By W. CRAMER, Ph.D., D.Sc.

LECTURER ON PHYSIOLOGICAL CHEMISTRY AND ASSISTANT TO THE PROFESSOR OF PHYSIOLOGY, UNIVERSITY OF EDINBURGH.

THIS investigation is the first attempt to study the influence of the growth of a neoplasm on the metabolism of an otherwise normal animal. The experiments were carried out on young white rats into which a quickly growing tumour had been transplanted. The parent tumour was a tumour of the 13th generation of the strain J. R. S.* The transplantations were made into the right axilla on June 10th, 1908, into three young rats belonging to a litter (Litter B) of six rats, born May 1st, 1908. The remaining three rats were kept as controls.

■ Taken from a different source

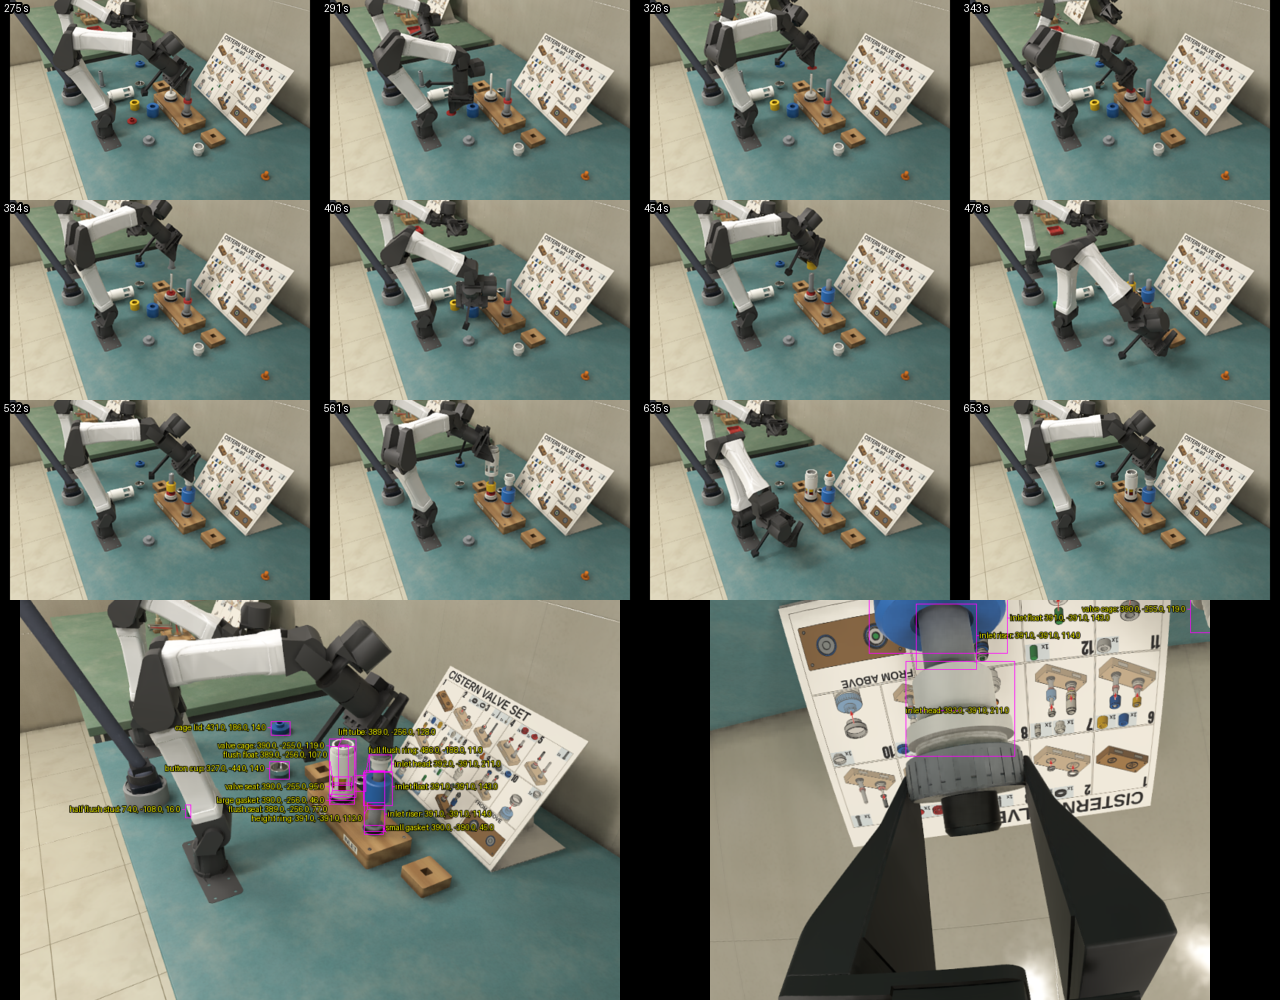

Small doses (0.05 c.c.) were used for transplantation. Seven days after the inoculation the tumours could be felt. They then grew rapidly, and soon extended over the whole right side. Notwithstanding the enormous size of the tumours, the weight of which, a month after the inoculation. when the animals were killed, amounted to almost a third of the weight of the host, the animals appeared to be quite healthy. The coat looked smooth; the animals were very active and appeared to be well nourished. The animals were killed on July 8th, before any signs of emaciation appeared. At the necropsy fat was found in the peritoneal cavity of the tumour-animals although not nearly as much as in the control-animals. A most unexpected result was obtained by comparing the weights of the tumour-animals with the control-animals.

Table I. shows that on June 19th, when the tumours were still quite small, the tumour batch weighed 30 gr. more than the control-animals. On July 1st the three normal rats weighed 50 gr., 50 gr., and 70 gr. respectively, while the tumour rats had a weight of 80 gr., 80 gr., and 90 gr. The differences in weight cannot of course be accounted for solely

* A transplantable spindle-celled sarcoma of the rat for which the Imperial Cancer Research Fund is indebted to Professor C. O. Jensen of Copenhagen.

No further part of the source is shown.